In recent months, the government released statistics which showed up to 30 percent of eligible pension credit claimants do not apply for the support.
This could equate to around £2.5billion of funds going unclaimed.
According to invezz.com, eligible families could be missing out on £2,000 per year but fortunately, there are tools in place to help.
State pensioners in England, Scotland or Wales could be eligible for said support and the government provides free-to-use eligibility tools on their website.
Over 60s can claim huge discounts on their travel.
Within London, Wales and Scotland it’s possible to claim free travel through a 60+ Oyster Card or a Freedom Pass.
Within Wales, it is also possible to claim a Concessionary Card for free buses and in Scotland pensioners can apply for a National Entitlement Card.
Additionally, pensioners who prefer to drive themselves can apply for the “Club 60” scheme which allows them to make savings on their MOT, air-con recharges and other services.

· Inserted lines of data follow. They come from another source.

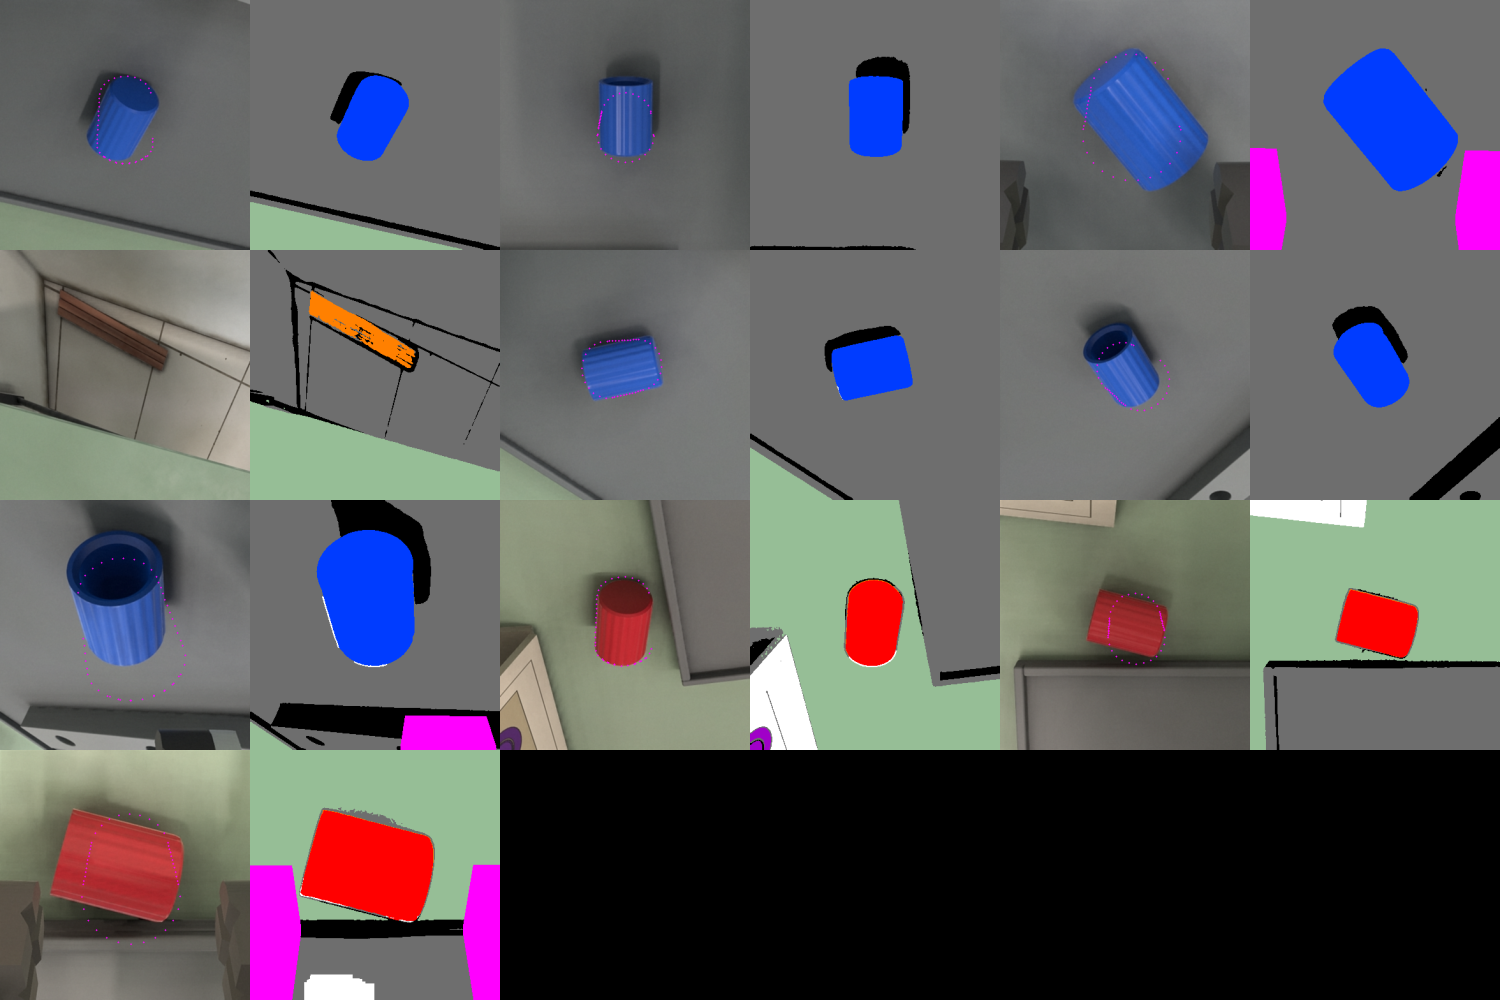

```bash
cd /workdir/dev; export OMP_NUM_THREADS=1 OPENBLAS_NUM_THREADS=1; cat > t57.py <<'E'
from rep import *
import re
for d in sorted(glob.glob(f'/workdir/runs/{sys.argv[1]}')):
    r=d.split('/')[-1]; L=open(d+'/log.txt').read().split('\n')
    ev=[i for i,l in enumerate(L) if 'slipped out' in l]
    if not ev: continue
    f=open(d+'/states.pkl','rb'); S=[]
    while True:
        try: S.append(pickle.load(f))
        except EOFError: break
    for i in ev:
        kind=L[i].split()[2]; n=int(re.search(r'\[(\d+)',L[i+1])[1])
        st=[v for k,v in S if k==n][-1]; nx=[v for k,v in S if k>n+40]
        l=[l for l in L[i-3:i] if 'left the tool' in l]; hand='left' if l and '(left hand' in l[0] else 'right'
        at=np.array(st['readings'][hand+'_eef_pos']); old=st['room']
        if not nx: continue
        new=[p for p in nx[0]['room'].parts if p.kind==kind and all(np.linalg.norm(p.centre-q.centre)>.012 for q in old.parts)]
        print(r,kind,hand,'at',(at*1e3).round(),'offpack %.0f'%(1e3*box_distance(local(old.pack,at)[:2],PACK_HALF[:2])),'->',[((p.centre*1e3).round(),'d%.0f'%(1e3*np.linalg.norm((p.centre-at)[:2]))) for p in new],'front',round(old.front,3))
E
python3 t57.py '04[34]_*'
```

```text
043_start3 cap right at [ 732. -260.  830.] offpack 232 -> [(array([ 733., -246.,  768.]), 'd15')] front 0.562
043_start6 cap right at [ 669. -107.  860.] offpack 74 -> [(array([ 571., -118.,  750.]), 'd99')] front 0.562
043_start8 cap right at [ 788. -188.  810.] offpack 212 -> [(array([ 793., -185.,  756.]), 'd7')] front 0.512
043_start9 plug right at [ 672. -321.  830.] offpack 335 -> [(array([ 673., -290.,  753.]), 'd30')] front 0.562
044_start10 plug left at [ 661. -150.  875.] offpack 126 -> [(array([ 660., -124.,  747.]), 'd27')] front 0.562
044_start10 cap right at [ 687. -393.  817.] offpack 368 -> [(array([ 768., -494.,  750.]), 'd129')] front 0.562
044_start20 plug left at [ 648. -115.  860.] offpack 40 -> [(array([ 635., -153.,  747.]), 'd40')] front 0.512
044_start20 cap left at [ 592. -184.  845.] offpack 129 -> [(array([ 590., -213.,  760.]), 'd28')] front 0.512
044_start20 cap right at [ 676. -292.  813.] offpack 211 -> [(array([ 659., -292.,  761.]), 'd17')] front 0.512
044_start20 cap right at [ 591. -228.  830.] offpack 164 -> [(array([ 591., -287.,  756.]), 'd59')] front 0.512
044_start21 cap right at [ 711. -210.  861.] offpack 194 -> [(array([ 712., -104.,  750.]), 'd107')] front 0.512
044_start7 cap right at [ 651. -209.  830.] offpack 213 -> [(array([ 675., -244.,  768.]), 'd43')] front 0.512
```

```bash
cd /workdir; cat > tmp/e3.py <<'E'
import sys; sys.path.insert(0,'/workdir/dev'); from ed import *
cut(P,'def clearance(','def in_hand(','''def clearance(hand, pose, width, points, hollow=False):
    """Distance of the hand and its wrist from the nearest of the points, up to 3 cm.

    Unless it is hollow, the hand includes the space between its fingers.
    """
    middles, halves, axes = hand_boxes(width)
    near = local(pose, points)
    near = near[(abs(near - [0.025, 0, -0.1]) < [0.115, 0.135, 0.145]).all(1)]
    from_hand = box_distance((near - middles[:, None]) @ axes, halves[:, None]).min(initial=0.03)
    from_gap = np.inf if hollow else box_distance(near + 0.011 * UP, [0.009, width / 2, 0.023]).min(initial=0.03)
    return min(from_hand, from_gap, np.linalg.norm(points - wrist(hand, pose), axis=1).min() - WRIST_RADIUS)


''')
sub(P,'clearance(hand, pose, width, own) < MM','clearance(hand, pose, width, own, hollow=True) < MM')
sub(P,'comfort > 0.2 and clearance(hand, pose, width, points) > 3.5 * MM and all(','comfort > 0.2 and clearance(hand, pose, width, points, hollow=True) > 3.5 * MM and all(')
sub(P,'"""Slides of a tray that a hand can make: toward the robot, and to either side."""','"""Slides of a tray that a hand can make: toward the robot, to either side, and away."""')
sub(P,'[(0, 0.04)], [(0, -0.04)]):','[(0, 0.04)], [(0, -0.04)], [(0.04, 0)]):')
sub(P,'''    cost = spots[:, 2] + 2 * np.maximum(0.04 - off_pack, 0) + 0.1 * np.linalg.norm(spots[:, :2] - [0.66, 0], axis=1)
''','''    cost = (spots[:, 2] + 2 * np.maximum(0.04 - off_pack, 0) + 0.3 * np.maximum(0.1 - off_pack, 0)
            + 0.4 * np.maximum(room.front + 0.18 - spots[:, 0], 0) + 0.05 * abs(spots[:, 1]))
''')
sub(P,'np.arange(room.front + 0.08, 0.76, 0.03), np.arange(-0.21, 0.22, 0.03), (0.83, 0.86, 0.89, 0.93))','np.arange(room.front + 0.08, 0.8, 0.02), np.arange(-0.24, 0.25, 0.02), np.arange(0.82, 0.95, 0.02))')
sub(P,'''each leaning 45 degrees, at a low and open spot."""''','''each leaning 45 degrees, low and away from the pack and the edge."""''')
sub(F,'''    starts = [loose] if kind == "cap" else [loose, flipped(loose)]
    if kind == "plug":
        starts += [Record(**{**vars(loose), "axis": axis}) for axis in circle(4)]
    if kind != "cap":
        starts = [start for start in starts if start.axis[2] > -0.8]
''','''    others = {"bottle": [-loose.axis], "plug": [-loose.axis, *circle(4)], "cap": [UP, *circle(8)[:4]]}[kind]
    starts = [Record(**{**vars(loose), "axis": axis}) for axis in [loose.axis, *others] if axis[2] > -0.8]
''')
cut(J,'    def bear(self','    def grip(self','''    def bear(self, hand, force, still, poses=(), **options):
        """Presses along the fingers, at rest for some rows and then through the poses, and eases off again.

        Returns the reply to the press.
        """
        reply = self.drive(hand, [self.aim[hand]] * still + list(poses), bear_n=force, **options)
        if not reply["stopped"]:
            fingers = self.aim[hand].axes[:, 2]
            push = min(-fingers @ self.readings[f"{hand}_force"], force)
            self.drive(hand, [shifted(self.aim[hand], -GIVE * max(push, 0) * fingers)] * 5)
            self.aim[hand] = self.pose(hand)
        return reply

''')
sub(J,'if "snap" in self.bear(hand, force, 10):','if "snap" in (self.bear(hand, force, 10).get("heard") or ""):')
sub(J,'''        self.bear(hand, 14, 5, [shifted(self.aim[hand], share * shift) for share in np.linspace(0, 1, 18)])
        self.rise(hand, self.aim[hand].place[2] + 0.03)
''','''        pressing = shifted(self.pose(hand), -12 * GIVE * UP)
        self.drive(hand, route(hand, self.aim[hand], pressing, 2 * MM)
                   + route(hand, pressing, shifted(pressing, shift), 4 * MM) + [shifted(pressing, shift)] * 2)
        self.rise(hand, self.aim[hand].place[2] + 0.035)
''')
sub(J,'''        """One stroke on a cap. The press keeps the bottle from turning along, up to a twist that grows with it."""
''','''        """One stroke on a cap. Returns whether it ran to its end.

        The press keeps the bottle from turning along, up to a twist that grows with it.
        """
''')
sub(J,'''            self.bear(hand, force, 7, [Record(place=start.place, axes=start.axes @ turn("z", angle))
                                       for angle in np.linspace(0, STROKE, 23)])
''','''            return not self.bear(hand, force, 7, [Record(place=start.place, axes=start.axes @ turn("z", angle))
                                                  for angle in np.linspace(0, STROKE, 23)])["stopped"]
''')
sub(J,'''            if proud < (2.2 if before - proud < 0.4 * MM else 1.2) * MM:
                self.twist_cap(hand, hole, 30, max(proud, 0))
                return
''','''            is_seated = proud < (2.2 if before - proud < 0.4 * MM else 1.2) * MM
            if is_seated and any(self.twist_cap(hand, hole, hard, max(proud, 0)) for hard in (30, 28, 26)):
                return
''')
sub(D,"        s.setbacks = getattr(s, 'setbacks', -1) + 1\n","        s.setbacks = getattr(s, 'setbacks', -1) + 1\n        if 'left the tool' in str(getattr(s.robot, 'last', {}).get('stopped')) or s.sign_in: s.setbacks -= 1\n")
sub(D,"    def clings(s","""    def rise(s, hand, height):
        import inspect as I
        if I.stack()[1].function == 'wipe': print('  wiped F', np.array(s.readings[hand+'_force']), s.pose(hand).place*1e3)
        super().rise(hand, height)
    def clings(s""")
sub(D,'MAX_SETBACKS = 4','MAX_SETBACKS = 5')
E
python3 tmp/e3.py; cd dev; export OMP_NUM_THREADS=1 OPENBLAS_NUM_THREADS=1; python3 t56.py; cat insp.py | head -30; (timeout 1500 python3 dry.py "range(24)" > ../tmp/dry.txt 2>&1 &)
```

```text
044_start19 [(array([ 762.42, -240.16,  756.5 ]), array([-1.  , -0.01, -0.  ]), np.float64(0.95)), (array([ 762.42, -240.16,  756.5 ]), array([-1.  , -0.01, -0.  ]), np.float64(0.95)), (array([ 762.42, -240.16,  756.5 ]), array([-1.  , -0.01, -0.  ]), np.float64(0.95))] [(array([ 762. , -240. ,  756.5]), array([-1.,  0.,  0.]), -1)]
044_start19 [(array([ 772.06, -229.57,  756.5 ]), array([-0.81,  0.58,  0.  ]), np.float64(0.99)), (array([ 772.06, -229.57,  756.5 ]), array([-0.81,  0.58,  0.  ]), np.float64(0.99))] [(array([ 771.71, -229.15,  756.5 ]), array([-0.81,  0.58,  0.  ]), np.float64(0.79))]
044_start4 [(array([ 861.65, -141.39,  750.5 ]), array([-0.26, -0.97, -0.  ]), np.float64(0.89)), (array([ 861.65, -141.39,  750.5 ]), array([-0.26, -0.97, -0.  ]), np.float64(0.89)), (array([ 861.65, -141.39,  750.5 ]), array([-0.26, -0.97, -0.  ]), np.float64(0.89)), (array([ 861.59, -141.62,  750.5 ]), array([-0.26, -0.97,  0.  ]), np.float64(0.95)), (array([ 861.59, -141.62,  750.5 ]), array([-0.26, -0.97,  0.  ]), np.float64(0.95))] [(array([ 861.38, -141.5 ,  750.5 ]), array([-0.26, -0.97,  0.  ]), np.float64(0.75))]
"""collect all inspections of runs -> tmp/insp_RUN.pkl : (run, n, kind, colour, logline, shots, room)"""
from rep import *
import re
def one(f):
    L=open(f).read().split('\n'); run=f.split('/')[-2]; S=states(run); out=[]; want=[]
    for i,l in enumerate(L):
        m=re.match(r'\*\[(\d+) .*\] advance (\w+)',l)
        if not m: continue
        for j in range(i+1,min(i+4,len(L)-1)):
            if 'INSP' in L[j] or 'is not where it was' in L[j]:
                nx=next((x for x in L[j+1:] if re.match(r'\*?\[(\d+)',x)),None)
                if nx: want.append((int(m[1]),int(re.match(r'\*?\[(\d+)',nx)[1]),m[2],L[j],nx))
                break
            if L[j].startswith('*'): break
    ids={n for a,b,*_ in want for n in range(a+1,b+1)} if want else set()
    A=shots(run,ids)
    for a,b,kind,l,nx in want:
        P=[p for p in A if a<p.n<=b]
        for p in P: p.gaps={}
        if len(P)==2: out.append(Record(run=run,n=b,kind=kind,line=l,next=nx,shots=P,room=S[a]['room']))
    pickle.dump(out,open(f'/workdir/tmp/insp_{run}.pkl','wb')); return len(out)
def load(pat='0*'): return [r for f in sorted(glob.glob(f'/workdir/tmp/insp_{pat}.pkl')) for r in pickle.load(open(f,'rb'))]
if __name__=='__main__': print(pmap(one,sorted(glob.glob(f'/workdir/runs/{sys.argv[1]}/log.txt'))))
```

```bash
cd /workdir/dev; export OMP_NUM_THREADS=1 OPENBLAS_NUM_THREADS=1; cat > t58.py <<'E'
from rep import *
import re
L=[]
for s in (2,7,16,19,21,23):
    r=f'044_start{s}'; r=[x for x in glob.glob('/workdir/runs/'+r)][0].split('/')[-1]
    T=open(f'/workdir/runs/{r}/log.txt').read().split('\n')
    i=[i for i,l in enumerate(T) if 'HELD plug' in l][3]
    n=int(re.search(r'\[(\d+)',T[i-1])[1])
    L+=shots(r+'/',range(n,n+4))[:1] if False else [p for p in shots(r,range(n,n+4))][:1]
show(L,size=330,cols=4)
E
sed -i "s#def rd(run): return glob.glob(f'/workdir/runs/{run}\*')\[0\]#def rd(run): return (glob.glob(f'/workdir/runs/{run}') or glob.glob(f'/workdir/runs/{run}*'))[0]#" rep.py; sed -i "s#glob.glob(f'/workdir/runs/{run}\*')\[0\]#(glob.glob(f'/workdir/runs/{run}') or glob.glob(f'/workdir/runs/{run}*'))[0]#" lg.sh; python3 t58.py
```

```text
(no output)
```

Currently, pension credit claimants may be able to receive grants for boiler replacements through the Energy Company Obligation scheme (ECO).
On top of this, there is a Domestic Renewable Heat Incentive (RHI) and Green Home Grant which can be claimed for a renewable heat installation, which could all save families thousands.
Changing bank accounts
Banks and Building Societies regularly provide switching incentives to entice customers to move their accounts.
Experts such as Martin Lewis regularly advise savers to take advantage of these offers and banks can provide cashback, overdraft, personal rewards or high-interest accounts for those willing to move money about.